Consumer packaged goods (CPG) is the biggest one. Activist investors and the rise of Amazon.com are forcing companies to change the way they behave. Companies are terrified, and they know they need to perform better. They know that they need to have higher customer performance at lower cost and they’re struggling to figure out where to get those productivity improvements – which is where we come in. We enable you to take non-core areas of your business such as supply chain planning and demand forecasting, and let Capgemini provide the service using E2open tools to do it cheaper, better, faster and with better outcomes. This allows companies to invest more in improving their products, services, stores or other aspects of their core business.
The need for dramatic productivity improvements applies to almost every industry. In the pharmaceutical industry, for example, there’s a rush to become efficient, so they can price more effectively. In the US, the government is forcing providers to reduce costs, but they’re unable to reduce the amount they spend on research and development, making it a perfect fit in having Capgemini provide the business planning functions using E2open tools.
It also extends to high tech, where margins are shrinking and the success or failure of a company is largely dependent on the availability of the supply of chips and glass for screens and a number of other constrained materials. The right way to manage that is to outsource the planning and let the company focus on designing and marketing better products. It really applies to all industries but I’d say the CPG, pharmaceutical and high tech industries are the really hot ones right now because they have particular market pressures.

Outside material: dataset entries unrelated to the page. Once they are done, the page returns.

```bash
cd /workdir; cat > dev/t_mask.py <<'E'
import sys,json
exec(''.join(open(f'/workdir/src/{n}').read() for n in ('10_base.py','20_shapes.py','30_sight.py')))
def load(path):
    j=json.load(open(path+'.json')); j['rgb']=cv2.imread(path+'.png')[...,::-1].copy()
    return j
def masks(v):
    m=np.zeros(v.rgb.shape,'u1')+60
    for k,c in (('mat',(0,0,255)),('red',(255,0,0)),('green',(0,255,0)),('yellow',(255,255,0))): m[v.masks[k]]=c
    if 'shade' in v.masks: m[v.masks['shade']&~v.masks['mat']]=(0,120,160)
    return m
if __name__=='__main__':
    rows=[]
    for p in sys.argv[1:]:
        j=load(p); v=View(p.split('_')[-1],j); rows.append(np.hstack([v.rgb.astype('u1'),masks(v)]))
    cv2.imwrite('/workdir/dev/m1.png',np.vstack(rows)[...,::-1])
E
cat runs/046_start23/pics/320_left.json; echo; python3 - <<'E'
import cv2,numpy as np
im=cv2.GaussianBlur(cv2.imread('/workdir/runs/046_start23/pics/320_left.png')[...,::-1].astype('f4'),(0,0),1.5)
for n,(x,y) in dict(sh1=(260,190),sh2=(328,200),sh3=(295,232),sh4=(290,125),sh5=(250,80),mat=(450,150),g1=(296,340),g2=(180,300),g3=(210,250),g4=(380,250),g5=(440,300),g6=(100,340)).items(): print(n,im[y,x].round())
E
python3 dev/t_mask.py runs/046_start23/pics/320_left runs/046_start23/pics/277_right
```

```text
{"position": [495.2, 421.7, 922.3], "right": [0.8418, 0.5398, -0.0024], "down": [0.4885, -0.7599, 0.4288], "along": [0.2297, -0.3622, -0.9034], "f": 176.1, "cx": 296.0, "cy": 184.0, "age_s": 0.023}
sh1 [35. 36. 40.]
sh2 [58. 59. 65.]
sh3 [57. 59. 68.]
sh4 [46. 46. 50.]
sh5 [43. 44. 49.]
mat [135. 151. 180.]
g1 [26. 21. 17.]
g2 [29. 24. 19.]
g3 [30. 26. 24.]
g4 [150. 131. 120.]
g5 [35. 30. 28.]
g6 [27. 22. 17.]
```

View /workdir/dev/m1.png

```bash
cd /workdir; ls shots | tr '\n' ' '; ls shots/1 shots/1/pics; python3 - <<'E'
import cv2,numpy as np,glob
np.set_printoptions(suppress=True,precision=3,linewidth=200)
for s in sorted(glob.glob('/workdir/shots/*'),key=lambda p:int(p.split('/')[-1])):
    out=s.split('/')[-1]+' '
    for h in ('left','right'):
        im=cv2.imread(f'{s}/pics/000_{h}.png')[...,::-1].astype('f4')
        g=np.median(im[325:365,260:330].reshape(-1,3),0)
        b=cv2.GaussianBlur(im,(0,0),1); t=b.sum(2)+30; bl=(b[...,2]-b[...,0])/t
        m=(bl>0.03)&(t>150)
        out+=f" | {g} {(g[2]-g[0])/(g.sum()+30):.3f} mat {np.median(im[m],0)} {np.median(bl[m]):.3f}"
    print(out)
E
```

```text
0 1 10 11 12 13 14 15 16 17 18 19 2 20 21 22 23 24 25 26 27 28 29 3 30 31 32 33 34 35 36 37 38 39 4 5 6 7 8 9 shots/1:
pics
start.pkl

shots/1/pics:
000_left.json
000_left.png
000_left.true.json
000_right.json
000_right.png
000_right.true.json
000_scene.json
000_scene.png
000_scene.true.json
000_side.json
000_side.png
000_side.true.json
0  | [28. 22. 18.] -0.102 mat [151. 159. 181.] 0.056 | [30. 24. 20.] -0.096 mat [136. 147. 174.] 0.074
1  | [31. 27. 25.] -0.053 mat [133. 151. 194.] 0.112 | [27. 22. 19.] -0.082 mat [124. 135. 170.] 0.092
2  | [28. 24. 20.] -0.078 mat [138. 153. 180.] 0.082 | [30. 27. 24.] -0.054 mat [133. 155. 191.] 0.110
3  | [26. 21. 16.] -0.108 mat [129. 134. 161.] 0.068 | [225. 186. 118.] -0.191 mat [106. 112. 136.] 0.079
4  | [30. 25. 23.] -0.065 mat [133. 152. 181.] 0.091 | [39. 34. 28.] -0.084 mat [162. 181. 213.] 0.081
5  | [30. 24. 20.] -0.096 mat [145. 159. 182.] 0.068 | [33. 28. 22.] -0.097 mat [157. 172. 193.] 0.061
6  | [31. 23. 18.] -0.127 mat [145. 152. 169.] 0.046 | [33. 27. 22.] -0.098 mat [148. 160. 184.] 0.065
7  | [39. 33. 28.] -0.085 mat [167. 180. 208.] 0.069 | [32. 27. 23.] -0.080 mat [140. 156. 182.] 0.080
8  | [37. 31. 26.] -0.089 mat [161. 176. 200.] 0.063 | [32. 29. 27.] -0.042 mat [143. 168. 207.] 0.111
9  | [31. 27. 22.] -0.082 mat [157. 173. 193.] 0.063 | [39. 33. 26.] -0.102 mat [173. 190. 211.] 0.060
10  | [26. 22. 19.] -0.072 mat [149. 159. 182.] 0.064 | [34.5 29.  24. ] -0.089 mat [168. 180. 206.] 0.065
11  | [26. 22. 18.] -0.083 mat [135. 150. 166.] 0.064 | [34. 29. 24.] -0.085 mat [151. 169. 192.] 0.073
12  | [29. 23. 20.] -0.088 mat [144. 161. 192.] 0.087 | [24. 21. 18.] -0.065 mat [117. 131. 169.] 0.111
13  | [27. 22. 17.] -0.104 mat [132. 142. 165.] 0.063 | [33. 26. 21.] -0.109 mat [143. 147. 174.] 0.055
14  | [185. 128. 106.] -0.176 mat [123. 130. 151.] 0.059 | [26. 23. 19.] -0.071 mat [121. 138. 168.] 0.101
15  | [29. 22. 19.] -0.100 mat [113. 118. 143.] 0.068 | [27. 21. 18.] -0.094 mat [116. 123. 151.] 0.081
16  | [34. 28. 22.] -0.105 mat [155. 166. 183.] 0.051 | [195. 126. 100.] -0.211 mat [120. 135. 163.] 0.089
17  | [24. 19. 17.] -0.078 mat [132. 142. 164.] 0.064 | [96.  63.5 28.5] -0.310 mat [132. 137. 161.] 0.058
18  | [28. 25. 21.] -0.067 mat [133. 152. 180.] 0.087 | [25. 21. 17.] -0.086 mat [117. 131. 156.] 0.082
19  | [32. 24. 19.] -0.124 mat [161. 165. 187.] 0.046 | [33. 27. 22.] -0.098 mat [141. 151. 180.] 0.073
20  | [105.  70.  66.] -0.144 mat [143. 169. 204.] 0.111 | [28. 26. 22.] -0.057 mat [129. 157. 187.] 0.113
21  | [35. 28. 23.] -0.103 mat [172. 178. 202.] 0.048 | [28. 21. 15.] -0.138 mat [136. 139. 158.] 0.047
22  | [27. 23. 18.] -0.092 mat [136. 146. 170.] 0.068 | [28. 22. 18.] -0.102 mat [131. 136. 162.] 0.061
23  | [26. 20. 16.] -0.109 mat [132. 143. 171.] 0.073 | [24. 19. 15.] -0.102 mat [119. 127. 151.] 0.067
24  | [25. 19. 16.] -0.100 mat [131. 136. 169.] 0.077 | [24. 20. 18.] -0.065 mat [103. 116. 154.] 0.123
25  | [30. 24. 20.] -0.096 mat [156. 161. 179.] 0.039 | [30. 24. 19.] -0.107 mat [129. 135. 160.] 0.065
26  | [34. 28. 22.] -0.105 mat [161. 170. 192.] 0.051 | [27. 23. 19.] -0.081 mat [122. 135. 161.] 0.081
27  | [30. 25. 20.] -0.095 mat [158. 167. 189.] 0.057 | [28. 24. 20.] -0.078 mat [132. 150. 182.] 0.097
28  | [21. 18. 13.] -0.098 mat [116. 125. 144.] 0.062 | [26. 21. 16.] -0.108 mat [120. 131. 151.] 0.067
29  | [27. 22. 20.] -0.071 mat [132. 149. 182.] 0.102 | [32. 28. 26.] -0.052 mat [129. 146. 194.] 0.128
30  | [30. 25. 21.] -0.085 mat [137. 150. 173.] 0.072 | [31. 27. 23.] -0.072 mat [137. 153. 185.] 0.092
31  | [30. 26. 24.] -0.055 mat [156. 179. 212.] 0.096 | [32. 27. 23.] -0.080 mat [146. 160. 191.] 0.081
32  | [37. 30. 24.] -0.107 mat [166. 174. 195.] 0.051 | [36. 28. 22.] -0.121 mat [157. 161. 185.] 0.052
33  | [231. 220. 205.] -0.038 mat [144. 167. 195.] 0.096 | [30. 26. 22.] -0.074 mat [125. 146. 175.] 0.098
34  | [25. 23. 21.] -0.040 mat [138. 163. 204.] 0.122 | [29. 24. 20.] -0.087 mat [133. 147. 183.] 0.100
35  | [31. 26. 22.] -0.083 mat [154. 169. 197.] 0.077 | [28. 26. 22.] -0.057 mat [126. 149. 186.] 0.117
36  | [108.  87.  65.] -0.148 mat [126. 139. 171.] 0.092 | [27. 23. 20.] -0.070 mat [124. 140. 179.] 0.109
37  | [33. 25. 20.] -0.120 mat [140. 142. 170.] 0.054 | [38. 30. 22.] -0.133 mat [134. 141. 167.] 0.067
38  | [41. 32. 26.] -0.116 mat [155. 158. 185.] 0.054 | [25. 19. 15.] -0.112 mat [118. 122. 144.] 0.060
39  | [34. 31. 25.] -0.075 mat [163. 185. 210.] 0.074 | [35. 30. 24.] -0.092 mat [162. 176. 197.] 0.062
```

Can you share any client examples where the solution has been applied?
Yes. E2open is one of the best kept secrets behind hundreds of Fortune 500 companies. Procter & Gamble uses E2open to forecast its entire global business. Dell runs their procurement, manufacturing and distribution on E2open. Boeing manages the production of the 787 Dreamliner on E2open. Most of our clients have seen paybacks in a year or less, with inventory reductions that amount to hundreds of millions of dollars.
Could you talk about some of the new developments you’re currently working on at E2open?
A lot of the work we’re currently doing is in artificial intelligence (AI). We’ve been providing AI-based products for about 15 years, but they have largely focused on the demand side within specific industries. We’re now working to apply AI to the supply side, to make better decisions around the make, move and pack of materials and extending them across other industries.
We’re also working on making the experience more seamless. Historically, companies bought multiple niche software products for different processes such as forecasting, inventory planning, supply planning and procurement. Users would log in and out between applications and it required extensive IT investment to integrate the disparate products. The lines are now blurring and when your supply chain is run in the cloud, it won’t matter what product you’re in – what matters is that you have access to the information you need. So were trying to make the process seamless and cohesive across functional groups to allow better collaboration.
And finally, what advice do you have for supply chain leaders?
Act now! The worst decision you can make is to do nothing. It’s important for companies to act right now because the lifeblood of these companies is at stake. More and more companies are going bankrupt because they are failing to be efficient and productive in their markets. And there’s a lot of trepidation in the market right now – the private equity effect in CPG, the regulatory effect in pharmaceutical, and the market depression in high tech.
But if companies can step back, what they realize is that during times of change there are tremendous amounts of opportunities. Investing in change, new techniques and approaches is best done in times of transition. Coming out of these difficult markets, there will be winners and there will be losers – and Capgemini and E2open work with companies to enable them to be winners.